L’évacuation a pris tout le monde par surprise, ou presque puisque des rumeurs bruissaient autour de Forceval dès mardi matin. A 7 heures ce mercredi matin, plusieurs centaines de policiers étaient déployés pour procéder au démantèlement de ce site de consommation de crack à ciel ouvert situé à côté de la porte de la Villette (19e arrondissement). Les usagers étaient groupés dans l’attente de leur évacuation vers des places d’hébergement d’urgence, des commissariats pour ceux en infraction ou en situation irrégulière, tandis que des agents de la Ville de Paris en combinaisons blanches nettoyaient le site et détruisaient les abris de fortune au bulldozer. Sur place, le préfet de police, Laurent Nunez, celui d’Ile-de-France, Marc Guillaume, et la directrice de l’ARS, Amélie Verdier, supervisaient l’opération montée dans le plus grand secret, la mairie du 19e arrondissement ayant par exemple été prévenue tard mardi soir et celle de Pantin l’apprenant au petit matin.

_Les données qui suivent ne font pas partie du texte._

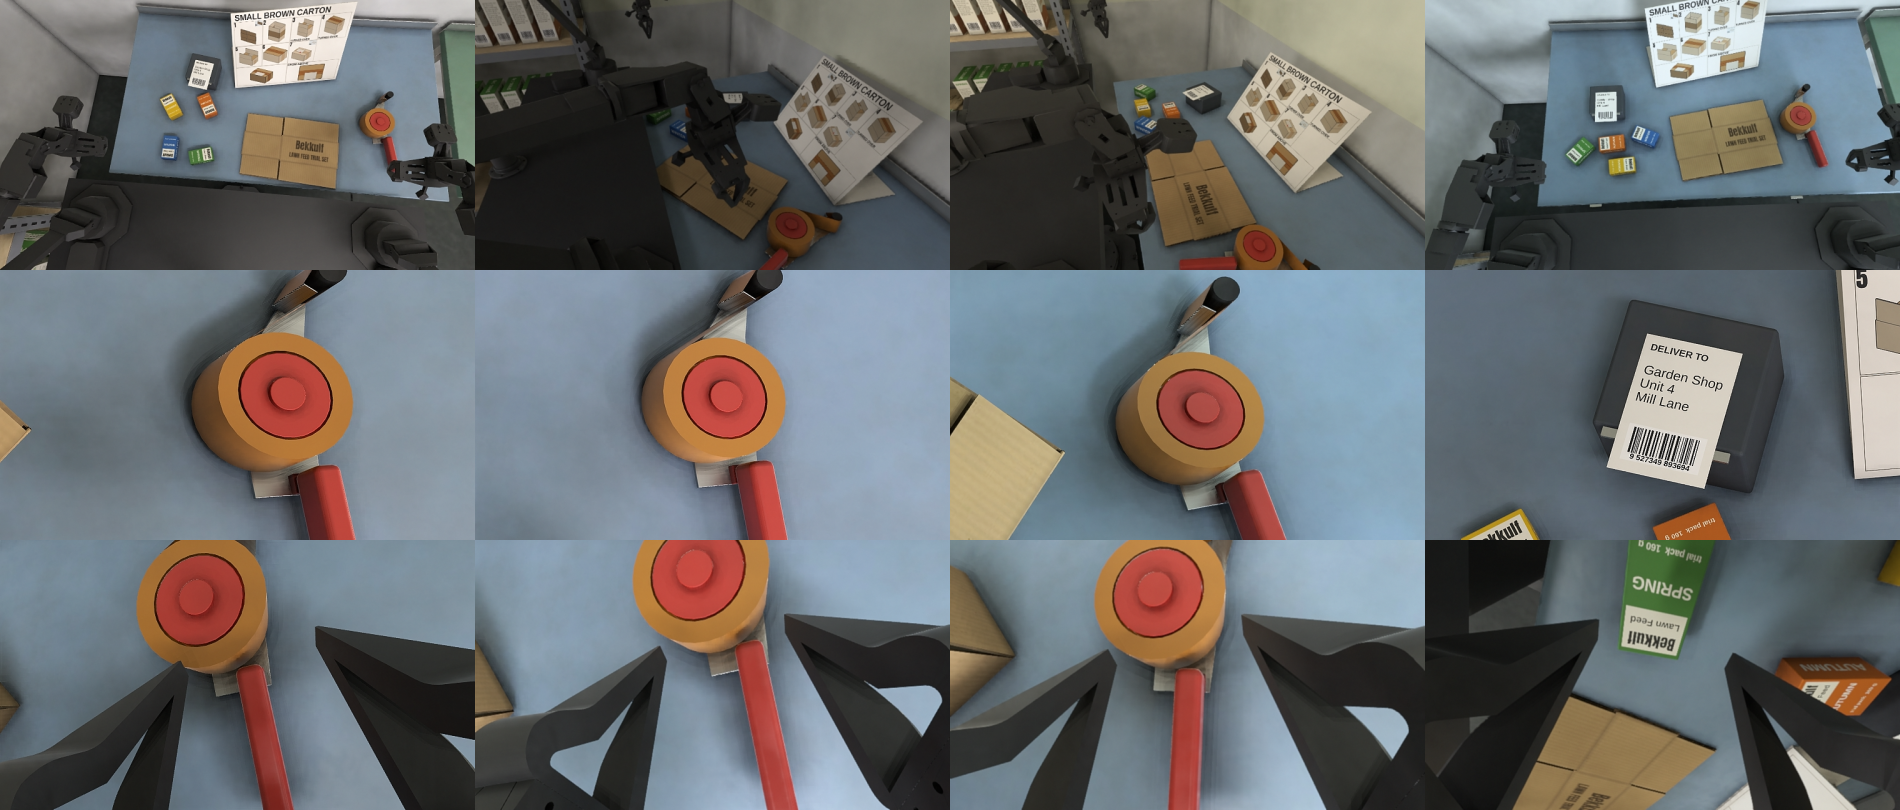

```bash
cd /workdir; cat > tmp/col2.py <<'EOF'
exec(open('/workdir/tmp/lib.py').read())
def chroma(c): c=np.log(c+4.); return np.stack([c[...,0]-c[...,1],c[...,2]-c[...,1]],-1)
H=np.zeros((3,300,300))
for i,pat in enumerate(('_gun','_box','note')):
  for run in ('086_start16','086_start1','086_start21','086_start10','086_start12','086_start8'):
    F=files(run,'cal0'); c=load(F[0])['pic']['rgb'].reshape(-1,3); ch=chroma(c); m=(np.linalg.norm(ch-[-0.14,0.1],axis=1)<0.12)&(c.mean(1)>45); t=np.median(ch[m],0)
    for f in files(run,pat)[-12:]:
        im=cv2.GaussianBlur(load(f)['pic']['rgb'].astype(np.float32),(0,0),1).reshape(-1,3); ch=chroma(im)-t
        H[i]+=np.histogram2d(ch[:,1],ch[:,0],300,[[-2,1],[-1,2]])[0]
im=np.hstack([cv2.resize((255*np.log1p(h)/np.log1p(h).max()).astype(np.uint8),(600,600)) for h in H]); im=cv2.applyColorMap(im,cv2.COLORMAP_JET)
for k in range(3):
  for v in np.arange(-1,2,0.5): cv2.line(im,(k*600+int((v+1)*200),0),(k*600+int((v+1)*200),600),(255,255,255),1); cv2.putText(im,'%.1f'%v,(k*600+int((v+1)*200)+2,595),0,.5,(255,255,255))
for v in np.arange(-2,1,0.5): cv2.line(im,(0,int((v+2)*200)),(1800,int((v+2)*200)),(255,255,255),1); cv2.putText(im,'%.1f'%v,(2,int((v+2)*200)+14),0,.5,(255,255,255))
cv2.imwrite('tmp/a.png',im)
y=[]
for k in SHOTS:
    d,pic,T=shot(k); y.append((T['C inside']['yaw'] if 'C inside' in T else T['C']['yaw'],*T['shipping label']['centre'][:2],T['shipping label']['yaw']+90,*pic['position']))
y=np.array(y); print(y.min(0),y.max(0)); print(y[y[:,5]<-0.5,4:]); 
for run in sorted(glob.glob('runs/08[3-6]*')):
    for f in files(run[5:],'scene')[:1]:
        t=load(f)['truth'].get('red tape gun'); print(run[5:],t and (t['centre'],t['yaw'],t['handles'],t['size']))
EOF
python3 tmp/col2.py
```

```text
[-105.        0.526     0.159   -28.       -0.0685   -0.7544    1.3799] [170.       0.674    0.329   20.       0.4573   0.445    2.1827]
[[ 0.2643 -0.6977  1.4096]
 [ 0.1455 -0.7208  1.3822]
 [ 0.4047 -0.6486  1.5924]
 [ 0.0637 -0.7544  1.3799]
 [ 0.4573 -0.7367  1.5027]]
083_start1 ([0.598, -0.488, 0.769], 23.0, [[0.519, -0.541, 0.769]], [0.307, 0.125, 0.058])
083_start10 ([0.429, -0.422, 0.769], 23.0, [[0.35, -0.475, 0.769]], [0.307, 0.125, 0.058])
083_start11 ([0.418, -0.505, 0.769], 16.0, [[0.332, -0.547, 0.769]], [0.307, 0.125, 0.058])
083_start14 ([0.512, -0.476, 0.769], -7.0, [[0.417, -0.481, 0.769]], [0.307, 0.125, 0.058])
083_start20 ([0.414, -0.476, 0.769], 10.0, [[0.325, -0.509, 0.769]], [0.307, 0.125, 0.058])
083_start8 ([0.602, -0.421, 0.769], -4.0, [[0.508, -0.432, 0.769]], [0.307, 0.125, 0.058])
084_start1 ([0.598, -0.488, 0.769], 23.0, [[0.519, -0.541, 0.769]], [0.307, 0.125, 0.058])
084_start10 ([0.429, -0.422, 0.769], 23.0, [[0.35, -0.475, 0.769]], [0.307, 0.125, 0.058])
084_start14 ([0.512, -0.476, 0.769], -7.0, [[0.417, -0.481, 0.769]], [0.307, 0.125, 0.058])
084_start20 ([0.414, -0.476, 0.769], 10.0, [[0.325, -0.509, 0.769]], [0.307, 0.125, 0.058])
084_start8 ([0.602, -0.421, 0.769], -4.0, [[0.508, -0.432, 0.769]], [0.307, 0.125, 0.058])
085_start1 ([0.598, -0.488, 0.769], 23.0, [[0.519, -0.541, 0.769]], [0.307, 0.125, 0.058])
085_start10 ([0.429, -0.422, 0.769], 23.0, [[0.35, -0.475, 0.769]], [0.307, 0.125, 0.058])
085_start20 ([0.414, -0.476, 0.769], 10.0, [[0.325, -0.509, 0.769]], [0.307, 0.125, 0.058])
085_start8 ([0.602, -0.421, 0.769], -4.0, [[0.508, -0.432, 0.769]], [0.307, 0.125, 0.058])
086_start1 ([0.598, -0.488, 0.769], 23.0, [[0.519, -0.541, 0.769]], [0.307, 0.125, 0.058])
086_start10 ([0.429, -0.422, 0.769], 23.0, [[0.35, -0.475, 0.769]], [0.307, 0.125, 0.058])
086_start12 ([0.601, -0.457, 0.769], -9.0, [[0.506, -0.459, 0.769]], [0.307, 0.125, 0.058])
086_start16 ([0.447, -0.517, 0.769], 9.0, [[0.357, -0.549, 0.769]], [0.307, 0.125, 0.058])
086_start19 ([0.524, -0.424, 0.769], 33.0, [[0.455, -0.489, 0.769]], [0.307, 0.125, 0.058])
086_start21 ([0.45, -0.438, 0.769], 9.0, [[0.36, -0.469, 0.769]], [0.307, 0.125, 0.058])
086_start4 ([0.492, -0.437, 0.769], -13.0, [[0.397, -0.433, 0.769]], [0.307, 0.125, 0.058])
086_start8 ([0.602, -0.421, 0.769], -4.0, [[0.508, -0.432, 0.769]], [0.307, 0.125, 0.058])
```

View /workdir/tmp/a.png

Sur mon instruction, le @prefpolice procède au démantèlement définitif ce matin du «campement du crack» du square Forceval à Paris. 1000 policiers seront déployés afin que ce campement ne se reconstitue pas ailleurs. Un moment important pour l’ordre public rétabli à Paris.

— Gérald DARMANIN (@GDarmanin) October 5, 2022

Le démantèlement est d’autant plus surprenant qu’il y a une dizaine de jours, à l’occasion du premier anniversaire de l’installation des consommateurs de crack sur le site de Forceval par le préfet Didier Lallement, élus et collectifs de riverains dénonçaient un an d’immobilisme. Mais il est vrai qu’en juillet dernier, Gérald Darmanin avait fixé comme priorité à Laurent Nunez, tout juste nommé, d’en finir avec le problème du crack à Paris. C’est d’ailleurs lui qui a annoncé publiquement l’opération sur Twitter.

« Ça ressemble à du foutage de gueule »

Au café Le Flash, à deux pas de Forceval, des riverains du collectif 93 Anti-crack, présents sur place dès le petit matin, débriefent la situation et se montrent dubitatifs. « Il y a un fort sentiment d’ambivalence, témoigne Dominique Gamard, habitante du quartier voisin des Quatre-Chemins. Cela satisfait notre première revendication qui était l’évacuation du camp mais ça ressemble à du foutage de gueule. »

Car le collectif s’inquiète de la question cruciale de l’après. « Notre revendication c’était une évacuation maîtrisée avec un accompagnement médico-social des consommateurs de crack, poursuit Dominique Gamard. Or là on a une évacuation sans préparation, sèche et qui va juste éparpiller les usagers. » « Ma première réaction a été « Mais ils vont les mettre où ? », affirme pour sa part Marie Öngün-Rombaldi, la directrice générale de Fédération Addictions qui a découvert l’opération ce mercredi matin. Marie Debrus, référente sur la réduction des risques liés aux usages de drogues à Médecins du Monde, ne dit pas autre chose : « Sans action médico-sociale véritable, l’action policière de ce matin se résumera à une simple opération de dispersion. D’autres scènes de consommation de drogues se reformeront, comme c’est le cas depuis trente ans. »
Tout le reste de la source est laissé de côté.